New Instrument To Control The Size Of Nanoclusters Could Lead To Reduced Pollution From Petroleum Products

Built by Brookhaven Lab and SBU scientists, the instrument enables researchers to make nanoclusters of 10 to 100 atoms with atomic precision.

Patterson and her Brookhaven colleagues created model nanocatalysts of molybdenum sulfide, the first step in developing the next generation of materials to be used in hydrodesulfurization, a process that removes sulfur, a pollutant, from natural gas and petroleum products. They made size-selected molybdenum sulfide nanoclusters as gaseous ions, and deposited them on a gold surface, which interacts weakly with the gold support, leaving the nanoclusters intact.

"We learned that even though we were using the same molecule — all were composed of molybdenum and sulfur — size and structure is important in determining reactivity," Patterson said. "The most reactive nanocluster of those that we tested had six atoms of molybdenum and eight atoms of sulfur. It readily absorbed sulfur and let go of carbon monoxide, which makes it an effective catalyst."

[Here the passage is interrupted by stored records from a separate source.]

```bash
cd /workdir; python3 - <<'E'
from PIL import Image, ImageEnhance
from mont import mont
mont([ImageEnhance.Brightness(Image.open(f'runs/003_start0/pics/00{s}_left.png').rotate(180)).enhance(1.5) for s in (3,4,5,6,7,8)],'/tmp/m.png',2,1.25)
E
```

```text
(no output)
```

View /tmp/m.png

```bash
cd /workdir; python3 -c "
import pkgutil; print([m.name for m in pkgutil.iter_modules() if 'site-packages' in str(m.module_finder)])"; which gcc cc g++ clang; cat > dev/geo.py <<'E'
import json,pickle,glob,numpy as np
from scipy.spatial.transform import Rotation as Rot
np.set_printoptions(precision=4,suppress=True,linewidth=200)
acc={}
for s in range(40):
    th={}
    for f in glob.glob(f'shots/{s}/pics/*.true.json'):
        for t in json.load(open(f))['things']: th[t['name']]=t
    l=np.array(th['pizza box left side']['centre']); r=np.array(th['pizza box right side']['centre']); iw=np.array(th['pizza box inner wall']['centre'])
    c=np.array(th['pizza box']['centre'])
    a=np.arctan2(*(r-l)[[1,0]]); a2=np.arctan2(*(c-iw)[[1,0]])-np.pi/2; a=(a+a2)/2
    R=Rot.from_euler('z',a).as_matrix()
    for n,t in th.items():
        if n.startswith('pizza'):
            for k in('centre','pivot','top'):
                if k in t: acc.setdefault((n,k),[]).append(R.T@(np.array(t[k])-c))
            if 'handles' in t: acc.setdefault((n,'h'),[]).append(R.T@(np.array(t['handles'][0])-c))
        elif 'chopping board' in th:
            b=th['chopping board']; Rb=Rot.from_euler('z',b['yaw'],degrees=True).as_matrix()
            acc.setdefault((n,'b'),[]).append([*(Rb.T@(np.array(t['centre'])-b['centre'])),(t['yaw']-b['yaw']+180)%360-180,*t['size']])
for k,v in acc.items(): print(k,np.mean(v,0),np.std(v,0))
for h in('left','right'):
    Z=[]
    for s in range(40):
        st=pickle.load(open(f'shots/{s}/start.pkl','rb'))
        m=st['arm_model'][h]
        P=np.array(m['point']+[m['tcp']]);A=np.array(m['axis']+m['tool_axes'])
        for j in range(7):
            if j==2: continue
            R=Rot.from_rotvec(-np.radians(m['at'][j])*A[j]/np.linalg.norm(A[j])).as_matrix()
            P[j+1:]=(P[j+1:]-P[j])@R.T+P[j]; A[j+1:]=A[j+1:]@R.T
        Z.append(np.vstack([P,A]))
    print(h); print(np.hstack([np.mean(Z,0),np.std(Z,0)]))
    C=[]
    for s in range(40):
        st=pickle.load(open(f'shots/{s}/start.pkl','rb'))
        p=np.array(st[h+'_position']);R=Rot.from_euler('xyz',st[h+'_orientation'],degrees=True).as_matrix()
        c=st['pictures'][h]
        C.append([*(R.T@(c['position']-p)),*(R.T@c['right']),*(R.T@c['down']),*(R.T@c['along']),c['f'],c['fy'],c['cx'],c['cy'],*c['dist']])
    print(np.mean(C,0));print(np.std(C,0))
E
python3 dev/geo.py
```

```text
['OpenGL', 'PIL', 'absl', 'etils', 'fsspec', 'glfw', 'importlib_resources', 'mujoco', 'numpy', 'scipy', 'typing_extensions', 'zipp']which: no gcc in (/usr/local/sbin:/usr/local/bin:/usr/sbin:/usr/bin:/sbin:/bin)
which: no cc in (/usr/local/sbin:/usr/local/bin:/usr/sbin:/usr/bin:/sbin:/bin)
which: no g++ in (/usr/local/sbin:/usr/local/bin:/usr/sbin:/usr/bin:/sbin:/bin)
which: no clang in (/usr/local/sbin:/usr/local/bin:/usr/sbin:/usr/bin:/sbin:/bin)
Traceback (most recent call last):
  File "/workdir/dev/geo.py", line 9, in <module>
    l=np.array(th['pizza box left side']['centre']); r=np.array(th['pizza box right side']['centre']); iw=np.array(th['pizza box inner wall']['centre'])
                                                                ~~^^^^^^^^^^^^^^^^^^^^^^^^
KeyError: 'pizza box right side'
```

Brookhaven Lab chemist Michael White and Brookhaven research associates YongMan Choi and Ping Liu collaborated with Patterson on this work. DOE's Office of Basic Energy Sciences, within the Office of Science, funded this research through the Nanoscale Science, Engineering and Technology Initiative.

Patterson's talk, titled "Size-selected deposition of transition metal sulfides: Insights toward model systems in catalysis," is scheduled to be given on August 19 at the American Chemical Society's national meeting in Philadelphia.